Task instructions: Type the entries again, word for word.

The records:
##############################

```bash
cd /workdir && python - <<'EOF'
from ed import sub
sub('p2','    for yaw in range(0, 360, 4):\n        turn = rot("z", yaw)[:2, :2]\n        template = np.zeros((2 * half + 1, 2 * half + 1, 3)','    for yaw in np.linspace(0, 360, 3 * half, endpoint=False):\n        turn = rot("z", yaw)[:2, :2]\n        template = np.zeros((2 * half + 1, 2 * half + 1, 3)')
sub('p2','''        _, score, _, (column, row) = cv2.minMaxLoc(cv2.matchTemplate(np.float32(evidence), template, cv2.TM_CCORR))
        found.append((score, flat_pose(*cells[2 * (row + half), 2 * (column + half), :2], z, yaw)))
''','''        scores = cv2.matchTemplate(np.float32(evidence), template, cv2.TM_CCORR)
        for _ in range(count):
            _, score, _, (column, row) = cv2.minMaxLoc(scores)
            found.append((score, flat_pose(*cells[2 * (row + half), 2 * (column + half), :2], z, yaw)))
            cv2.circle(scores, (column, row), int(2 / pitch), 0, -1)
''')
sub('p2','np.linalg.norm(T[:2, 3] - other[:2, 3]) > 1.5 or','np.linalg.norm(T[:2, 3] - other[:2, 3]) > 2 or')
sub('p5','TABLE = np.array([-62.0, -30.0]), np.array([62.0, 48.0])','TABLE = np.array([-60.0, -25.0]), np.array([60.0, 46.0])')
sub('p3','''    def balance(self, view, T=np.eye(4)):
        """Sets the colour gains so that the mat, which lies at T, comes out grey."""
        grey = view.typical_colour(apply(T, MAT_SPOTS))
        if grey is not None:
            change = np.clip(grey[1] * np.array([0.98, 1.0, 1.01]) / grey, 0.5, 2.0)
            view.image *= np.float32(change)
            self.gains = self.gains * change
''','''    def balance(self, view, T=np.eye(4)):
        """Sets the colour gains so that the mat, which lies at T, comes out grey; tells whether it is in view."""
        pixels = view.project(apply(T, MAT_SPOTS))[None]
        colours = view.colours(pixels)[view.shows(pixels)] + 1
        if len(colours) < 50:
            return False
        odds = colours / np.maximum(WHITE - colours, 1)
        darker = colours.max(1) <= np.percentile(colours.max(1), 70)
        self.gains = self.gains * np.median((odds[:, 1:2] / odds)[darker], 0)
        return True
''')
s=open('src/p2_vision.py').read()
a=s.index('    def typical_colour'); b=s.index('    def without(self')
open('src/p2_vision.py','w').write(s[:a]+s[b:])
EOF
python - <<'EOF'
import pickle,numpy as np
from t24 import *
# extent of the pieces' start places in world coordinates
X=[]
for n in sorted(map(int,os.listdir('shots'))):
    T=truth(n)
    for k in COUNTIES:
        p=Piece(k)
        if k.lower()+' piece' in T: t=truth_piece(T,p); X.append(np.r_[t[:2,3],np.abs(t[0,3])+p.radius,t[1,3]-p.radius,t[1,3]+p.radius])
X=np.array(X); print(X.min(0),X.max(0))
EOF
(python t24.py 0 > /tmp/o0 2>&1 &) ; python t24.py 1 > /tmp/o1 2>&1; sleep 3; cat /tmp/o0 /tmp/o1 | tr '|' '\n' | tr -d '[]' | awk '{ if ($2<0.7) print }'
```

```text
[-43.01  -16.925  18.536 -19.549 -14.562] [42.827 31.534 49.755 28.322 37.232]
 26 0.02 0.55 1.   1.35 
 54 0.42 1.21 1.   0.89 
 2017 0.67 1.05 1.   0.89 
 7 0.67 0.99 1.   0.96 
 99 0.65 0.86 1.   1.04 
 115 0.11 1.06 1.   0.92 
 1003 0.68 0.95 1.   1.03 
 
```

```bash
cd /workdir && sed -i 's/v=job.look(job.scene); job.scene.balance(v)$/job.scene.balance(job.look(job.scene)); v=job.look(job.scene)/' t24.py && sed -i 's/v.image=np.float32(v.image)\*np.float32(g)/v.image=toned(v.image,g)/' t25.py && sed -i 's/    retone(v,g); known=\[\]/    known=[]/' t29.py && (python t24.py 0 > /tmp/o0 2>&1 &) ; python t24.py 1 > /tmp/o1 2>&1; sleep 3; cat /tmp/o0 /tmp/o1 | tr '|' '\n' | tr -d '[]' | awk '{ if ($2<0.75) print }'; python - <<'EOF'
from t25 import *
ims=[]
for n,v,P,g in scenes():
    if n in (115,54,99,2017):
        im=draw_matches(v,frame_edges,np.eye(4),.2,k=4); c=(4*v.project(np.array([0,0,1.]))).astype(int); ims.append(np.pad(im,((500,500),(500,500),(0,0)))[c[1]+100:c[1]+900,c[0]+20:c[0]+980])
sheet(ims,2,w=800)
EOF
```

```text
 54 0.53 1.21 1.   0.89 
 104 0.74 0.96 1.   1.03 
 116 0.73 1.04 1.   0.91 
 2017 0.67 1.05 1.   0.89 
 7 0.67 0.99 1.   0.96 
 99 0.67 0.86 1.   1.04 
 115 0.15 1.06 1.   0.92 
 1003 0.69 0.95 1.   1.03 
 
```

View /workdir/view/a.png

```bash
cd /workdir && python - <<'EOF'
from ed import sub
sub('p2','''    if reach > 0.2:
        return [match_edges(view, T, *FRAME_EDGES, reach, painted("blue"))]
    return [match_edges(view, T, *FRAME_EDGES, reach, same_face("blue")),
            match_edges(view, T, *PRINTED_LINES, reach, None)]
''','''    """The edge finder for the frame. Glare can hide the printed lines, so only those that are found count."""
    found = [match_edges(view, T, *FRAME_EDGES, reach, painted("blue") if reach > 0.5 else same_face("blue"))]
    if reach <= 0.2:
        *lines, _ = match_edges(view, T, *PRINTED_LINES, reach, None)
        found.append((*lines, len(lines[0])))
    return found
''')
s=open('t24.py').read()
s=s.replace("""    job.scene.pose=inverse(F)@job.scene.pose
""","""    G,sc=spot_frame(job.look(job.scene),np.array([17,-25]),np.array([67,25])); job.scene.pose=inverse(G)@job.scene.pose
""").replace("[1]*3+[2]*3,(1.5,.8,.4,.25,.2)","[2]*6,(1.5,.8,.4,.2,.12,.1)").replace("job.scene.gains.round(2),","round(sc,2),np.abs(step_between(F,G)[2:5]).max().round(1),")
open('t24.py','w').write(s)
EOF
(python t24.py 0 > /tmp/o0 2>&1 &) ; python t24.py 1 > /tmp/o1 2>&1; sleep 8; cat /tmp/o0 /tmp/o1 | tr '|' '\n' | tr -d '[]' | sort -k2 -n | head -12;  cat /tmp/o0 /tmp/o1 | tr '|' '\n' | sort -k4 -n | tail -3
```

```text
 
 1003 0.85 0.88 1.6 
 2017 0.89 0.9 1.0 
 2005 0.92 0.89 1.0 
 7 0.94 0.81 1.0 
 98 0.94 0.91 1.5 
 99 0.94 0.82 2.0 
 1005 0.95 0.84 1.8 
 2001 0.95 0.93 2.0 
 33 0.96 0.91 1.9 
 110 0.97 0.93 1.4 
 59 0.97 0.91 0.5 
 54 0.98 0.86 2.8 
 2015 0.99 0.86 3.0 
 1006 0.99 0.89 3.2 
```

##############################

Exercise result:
```bash
cd /workdir && python - <<'EOF'
from ed import sub
sub('p2','    for yaw in range(0, 360, 4):\n        turn = rot("z", yaw)[:2, :2]\n        template = np.zeros((2 * half + 1, 2 * half + 1, 3)','    for yaw in np.linspace(0, 360, 3 * half, endpoint=False):\n        turn = rot("z", yaw)[:2, :2]\n        template = np.zeros((2 * half + 1, 2 * half + 1, 3)')
sub('p2','''        _, score, _, (column, row) = cv2.minMaxLoc(cv2.matchTemplate(np.float32(evidence), template, cv2.TM_CCORR))
        found.append((score, flat_pose(*cells[2 * (row + half), 2 * (column + half), :2], z, yaw)))
''','''        scores = cv2.matchTemplate(np.float32(evidence), template, cv2.TM_CCORR)
        for _ in range(count):
            _, score, _, (column, row) = cv2.minMaxLoc(scores)
            found.append((score, flat_pose(*cells[2 * (row + half), 2 * (column + half), :2], z, yaw)))
            cv2.circle(scores, (column, row), int(2 / pitch), 0, -1)
''')
sub('p2','np.linalg.norm(T[:2, 3] - other[:2, 3]) > 1.5 or','np.linalg.norm(T[:2, 3] - other[:2, 3]) > 2 or')
sub('p5','TABLE = np.array([-62.0, -30.0]), np.array([62.0, 48.0])','TABLE = np.array([-60.0, -25.0]), np.array([60.0, 46.0])')
sub('p3','''    def balance(self, view, T=np.eye(4)):
        """Sets the colour gains so that the mat, which lies at T, comes out grey."""
        grey = view.typical_colour(apply(T, MAT_SPOTS))
        if grey is not None:
            change = np.clip(grey[1] * np.array([0.98, 1.0, 1.01]) / grey, 0.5, 2.0)
            view.image *= np.float32(change)
            self.gains = self.gains * change
''','''    def balance(self, view, T=np.eye(4)):
        """Sets the colour gains so that the mat, which lies at T, comes out grey; tells whether it is in view."""
        pixels = view.project(apply(T, MAT_SPOTS))[None]
        colours = view.colours(pixels)[view.shows(pixels)] + 1
        if len(colours) < 50:
            return False
        odds = colours / np.maximum(WHITE - colours, 1)
        darker = colours.max(1) <= np.percentile(colours.max(1), 70)
        self.gains = self.gains * np.median((odds[:, 1:2] / odds)[darker], 0)
        return True
''')
s=open('src/p2_vision.py').read()
a=s.index('    def typical_colour'); b=s.index('    def without(self')
open('src/p2_vision.py','w').write(s[:a]+s[b:])
EOF
python - <<'EOF'
import pickle,numpy as np
from t24 import *
# extent of the pieces' start places in world coordinates
X=[]
for n in sorted(map(int,os.listdir('shots'))):
    T=truth(n)
    for k in COUNTIES:
        p=Piece(k)
        if k.lower()+' piece' in T: t=truth_piece(T,p); X.append(np.r_[t[:2,3],np.abs(t[0,3])+p.radius,t[1,3]-p.radius,t[1,3]+p.radius])
X=np.array(X); print(X.min(0),X.max(0))
EOF
(python t24.py 0 > /tmp/o0 2>&1 &) ; python t24.py 1 > /tmp/o1 2>&1; sleep 3; cat /tmp/o0 /tmp/o1 | tr '|' '\n' | tr -d '[]' | awk '{ if ($2<0.7) print }'
```

```text
[-43.01  -16.925  18.536 -19.549 -14.562] [42.827 31.534 49.755 28.322 37.232]
 26 0.02 0.55 1.   1.35 
 54 0.42 1.21 1.   0.89 
 2017 0.67 1.05 1.   0.89 
 7 0.67 0.99 1.   0.96 
 99 0.65 0.86 1.   1.04 
 115 0.11 1.06 1.   0.92 
 1003 0.68 0.95 1.   1.03 
 
```

```bash
cd /workdir && sed -i 's/v=job.look(job.scene); job.scene.balance(v)$/job.scene.balance(job.look(job.scene)); v=job.look(job.scene)/' t24.py && sed -i 's/v.image=np.float32(v.image)\*np.float32(g)/v.image=toned(v.image,g)/' t25.py && sed -i 's/    retone(v,g); known=\[\]/    known=[]/' t29.py && (python t24.py 0 > /tmp/o0 2>&1 &) ; python t24.py 1 > /tmp/o1 2>&1; sleep 3; cat /tmp/o0 /tmp/o1 | tr '|' '\n' | tr -d '[]' | awk '{ if ($2<0.75) print }'; python - <<'EOF'
from t25 import *
ims=[]
for n,v,P,g in scenes():
    if n in (115,54,99,2017):
        im=draw_matches(v,frame_edges,np.eye(4),.2,k=4); c=(4*v.project(np.array([0,0,1.]))).astype(int); ims.append(np.pad(im,((500,500),(500,500),(0,0)))[c[1]+100:c[1]+900,c[0]+20:c[0]+980])
sheet(ims,2,w=800)
EOF
```

```text
 54 0.53 1.21 1.   0.89 
 104 0.74 0.96 1.   1.03 
 116 0.73 1.04 1.   0.91 
 2017 0.67 1.05 1.   0.89 
 7 0.67 0.99 1.   0.96 
 99 0.67 0.86 1.   1.04 
 115 0.15 1.06 1.   0.92 
 1003 0.69 0.95 1.   1.03 
 
```

View /workdir/view/a.png

```bash
cd /workdir && python - <<'EOF'
from ed import sub
sub('p2','''    if reach > 0.2:
        return [match_edges(view, T, *FRAME_EDGES, reach, painted("blue"))]
    return [match_edges(view, T, *FRAME_EDGES, reach, same_face("blue")),
            match_edges(view, T, *PRINTED_LINES, reach, None)]
''','''    """The edge finder for the frame. Glare can hide the printed lines, so only those that are found count."""
    found = [match_edges(view, T, *FRAME_EDGES, reach, painted("blue") if reach > 0.5 else same_face("blue"))]
    if reach <= 0.2:
        *lines, _ = match_edges(view, T, *PRINTED_LINES, reach, None)
        found.append((*lines, len(lines[0])))
    return found
''')
s=open('t24.py').read()
s=s.replace("""    job.scene.pose=inverse(F)@job.scene.pose
""","""    G,sc=spot_frame(job.look(job.scene),np.array([17,-25]),np.array([67,25])); job.scene.pose=inverse(G)@job.scene.pose
""").replace("[1]*3+[2]*3,(1.5,.8,.4,.25,.2)","[2]*6,(1.5,.8,.4,.2,.12,.1)").replace("job.scene.gains.round(2),","round(sc,2),np.abs(step_between(F,G)[2:5]).max().round(1),")
open('t24.py','w').write(s)
EOF
(python t24.py 0 > /tmp/o0 2>&1 &) ; python t24.py 1 > /tmp/o1 2>&1; sleep 8; cat /tmp/o0 /tmp/o1 | tr '|' '\n' | tr -d '[]' | sort -k2 -n | head -12;  cat /tmp/o0 /tmp/o1 | tr '|' '\n' | sort -k4 -n | tail -3
```

```text
 
 1003 0.85 0.88 1.6 
 2017 0.89 0.9 1.0 
 2005 0.92 0.89 1.0 
 7 0.94 0.81 1.0 
 98 0.94 0.91 1.5 
 99 0.94 0.82 2.0 
 1005 0.95 0.84 1.8 
 2001 0.95 0.93 2.0 
 33 0.96 0.91 1.9 
 110 0.97 0.93 1.4 
 59 0.97 0.91 0.5 
 54 0.98 0.86 2.8 
 2015 0.99 0.86 3.0 
 1006 0.99 0.89 3.2 
```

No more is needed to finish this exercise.